Poin berikutnya adalah sebuah bentuk dari rasa penasaran kita terhadap Review film Dolittle ini. Jika hampir seluruh hewan terlihat hadir di film ini, baik hewan yang dipelihara dan tinggal bersama Dolittle maupun hewan-hewan yang berada diluar Cagar Alam, mengapa tidak ada satupun hewan kucing yah di film ini? Padahal, sepertinya kita semua cukup setuju bahwa kucing adalah hewan imut yang umum dan sangat universal untuk dijadikan sebuah icon atau bahkan dijadikan sebuah peran di dalam film (seperti film Garfield misalnya). Kira-kira apa yah alasan dari Stephen Gaghan maupun Thomas Shepherd untuk tidak melibatkan hewan kucing sama sekali di Review film Dolittle ini?

CLOSING…

Itulah bagian akhir dari Review film Dolittle yang telah kita ulas satu per satu ini. Nah, kira-kira bagaimana pendapat kalian tentang poin-poin yang telah kami kumpulkan nih? Apakah ada hal menarik yang kalian dapatkan dari ulasan kita, atau mungkin kalian sendiri yang mendapatkan poin menarik tersebut? Sepertinya seru untuk dibahas bersama yah!

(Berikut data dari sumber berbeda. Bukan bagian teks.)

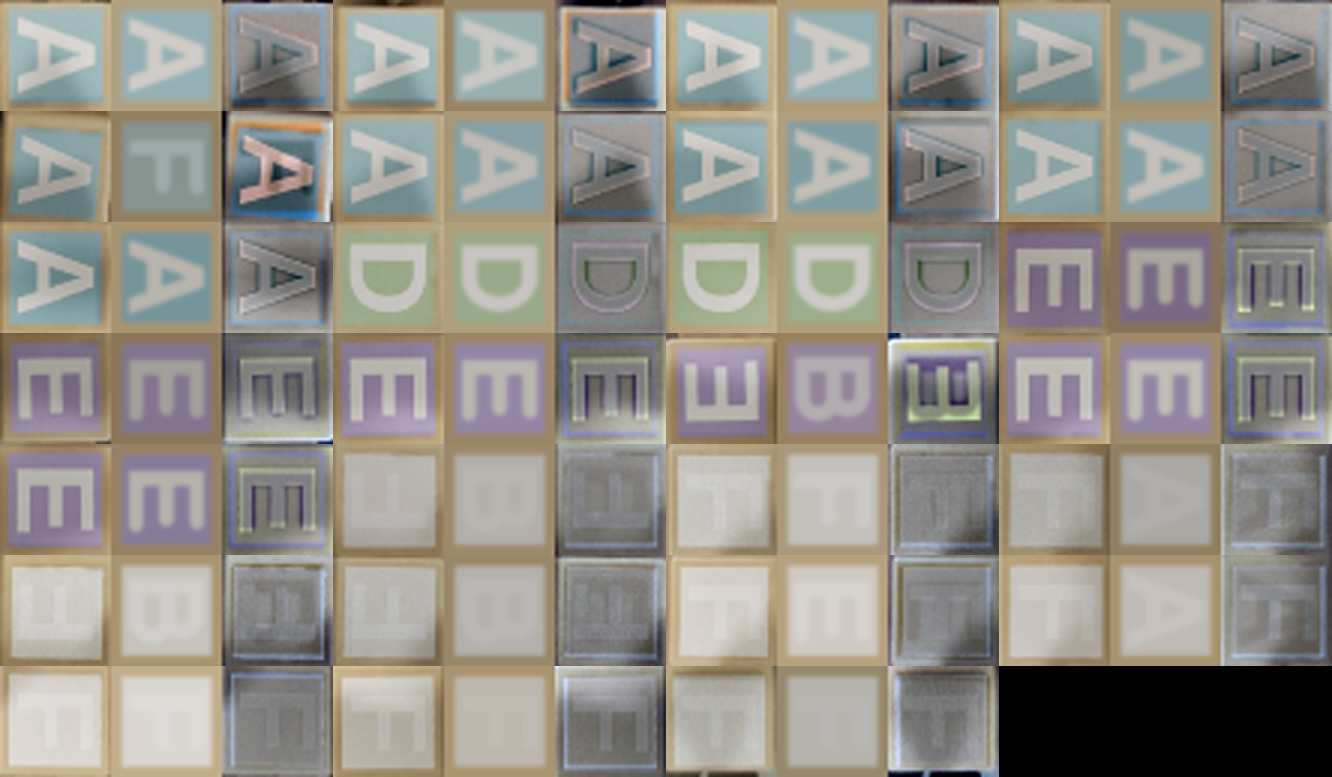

Menurut kita, terdapat beberapa pesan moral yang cukup mendalam dari Review film Dolittle ini. Review Film Dolittle yang mengangkat tema tentang kehidupan para binatang dan pertemanan mereka dengan manusia seakan menyentil kita sebagai manusia di zaman sekarang ini, yaitu seperti apakah kita sudah pernah menolong para hewan-hewan yang membutuhkan pertolongan disekitar kita? Apakah kita sudah memiliki rasa peduli akan kehidupan mereka diluar sana, yang tidak sedikit dari mereka memiliki kehidupan yang menderita akibat ulah perburuan dari manusia? Bukankah hewan juga makhluk hidup, sama seperti kita?

Peraturan perburuan yang ada di dunia juga sepertinya masih terasa longgar dan sangat perlu untuk di perketat demi menjaga kelestarian hewan di habitatnya. Film ini juga sarat akan pesan moral yang mengajarkan kita untuk selalu menjaga sikap dan berbaik hati kepada seluruh makhluk hidup, sebagaimana yang diperankan oleh Dokter John Dolittle. Jika kita bersikap baik dengan tulus kepada sesama makhluk hidup, maka bumi dan seisinya pun akan turut bersikap baik kepada kita. Hal ini mungkin bisa dikatakan sebagai hukum alam yah guys.

Jadi, tunggu apa lagi?! Yuk langsung ditonton aja Review Film Dolittle ini, jangan lupa ajak-ajak teman sepermainan, kerabat, tetangga sebelah, saudara kecil, saudara besar, om, tante, mantan pacar, mantan gebetan, dan semuanya yang bisa kalian ajak pokoknya! Makin ramai nonton filmnya, pasti akan terasa makin seru, kan?